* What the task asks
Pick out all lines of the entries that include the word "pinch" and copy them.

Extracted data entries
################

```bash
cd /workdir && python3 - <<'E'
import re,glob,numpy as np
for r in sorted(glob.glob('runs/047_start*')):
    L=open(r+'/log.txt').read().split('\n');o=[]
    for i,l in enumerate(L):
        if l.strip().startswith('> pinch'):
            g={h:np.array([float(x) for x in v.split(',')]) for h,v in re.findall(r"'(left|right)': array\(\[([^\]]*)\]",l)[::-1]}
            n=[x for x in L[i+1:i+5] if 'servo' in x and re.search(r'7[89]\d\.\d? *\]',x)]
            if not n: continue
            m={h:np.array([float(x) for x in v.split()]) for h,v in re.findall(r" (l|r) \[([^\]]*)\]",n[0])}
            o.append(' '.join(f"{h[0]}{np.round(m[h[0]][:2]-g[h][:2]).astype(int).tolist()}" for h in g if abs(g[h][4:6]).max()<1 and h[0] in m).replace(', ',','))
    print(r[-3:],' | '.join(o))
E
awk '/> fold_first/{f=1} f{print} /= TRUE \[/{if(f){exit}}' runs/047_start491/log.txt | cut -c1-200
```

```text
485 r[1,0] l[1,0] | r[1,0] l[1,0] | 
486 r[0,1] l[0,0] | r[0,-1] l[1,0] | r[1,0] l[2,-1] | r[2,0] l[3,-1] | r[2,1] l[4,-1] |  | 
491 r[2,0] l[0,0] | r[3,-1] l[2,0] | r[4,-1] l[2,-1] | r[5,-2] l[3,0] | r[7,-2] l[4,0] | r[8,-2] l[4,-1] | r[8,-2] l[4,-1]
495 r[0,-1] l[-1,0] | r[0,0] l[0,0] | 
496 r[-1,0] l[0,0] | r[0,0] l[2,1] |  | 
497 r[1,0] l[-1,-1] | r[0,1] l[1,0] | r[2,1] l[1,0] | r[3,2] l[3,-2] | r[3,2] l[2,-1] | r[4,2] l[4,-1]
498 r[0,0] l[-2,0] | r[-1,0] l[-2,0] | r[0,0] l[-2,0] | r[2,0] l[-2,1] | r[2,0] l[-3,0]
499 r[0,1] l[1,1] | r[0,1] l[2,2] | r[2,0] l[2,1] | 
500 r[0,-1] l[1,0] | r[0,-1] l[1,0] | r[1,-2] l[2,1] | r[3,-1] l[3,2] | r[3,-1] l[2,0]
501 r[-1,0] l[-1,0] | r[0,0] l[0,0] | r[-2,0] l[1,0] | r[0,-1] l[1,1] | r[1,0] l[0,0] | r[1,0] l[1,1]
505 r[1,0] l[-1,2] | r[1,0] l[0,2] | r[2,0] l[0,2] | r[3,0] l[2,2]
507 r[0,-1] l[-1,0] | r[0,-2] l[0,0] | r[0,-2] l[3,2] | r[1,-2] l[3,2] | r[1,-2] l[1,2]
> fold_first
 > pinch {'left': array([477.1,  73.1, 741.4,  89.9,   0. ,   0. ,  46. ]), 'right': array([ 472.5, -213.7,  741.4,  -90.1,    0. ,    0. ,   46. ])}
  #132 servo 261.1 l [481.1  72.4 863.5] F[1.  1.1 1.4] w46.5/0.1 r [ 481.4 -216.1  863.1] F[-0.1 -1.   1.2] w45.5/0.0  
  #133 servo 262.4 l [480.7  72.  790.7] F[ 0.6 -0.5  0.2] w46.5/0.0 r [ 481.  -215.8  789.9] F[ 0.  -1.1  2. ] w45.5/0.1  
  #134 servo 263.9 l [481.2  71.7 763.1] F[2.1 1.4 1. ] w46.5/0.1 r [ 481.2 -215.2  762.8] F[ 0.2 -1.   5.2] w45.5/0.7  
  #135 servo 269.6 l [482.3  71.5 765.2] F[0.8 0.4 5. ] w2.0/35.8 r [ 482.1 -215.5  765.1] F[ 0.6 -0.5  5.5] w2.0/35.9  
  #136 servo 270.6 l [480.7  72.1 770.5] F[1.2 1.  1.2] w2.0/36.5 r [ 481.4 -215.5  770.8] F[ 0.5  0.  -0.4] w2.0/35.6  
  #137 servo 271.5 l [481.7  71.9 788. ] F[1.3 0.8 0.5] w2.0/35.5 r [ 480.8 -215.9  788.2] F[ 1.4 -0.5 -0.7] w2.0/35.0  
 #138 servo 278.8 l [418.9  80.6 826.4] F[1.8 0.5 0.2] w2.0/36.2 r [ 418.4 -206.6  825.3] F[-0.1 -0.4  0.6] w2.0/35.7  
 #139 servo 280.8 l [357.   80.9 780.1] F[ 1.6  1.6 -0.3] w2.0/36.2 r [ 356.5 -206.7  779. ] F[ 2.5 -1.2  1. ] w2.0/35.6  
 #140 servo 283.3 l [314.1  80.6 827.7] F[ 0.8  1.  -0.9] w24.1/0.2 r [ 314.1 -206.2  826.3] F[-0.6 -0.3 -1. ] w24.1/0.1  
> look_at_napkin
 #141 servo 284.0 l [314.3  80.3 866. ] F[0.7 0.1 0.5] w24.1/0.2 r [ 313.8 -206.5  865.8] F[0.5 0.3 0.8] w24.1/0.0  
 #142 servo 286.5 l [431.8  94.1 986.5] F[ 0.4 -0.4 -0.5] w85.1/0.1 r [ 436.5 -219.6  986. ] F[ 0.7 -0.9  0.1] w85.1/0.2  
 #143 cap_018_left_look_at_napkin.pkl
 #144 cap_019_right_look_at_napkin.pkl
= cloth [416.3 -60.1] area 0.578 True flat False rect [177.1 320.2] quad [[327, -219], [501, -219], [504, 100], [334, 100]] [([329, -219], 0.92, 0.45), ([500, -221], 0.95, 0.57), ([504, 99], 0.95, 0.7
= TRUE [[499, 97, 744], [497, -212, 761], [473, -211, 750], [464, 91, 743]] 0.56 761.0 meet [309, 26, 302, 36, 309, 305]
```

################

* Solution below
        if l.strip().startswith('> pinch'):
 > pinch {'left': array([477.1,  73.1, 741.4,  89.9,   0. ,   0. ,  46. ]), 'right': array([ 472.5, -213.7,  741.4,  -90.1,    0. ,    0. ,   46. ])}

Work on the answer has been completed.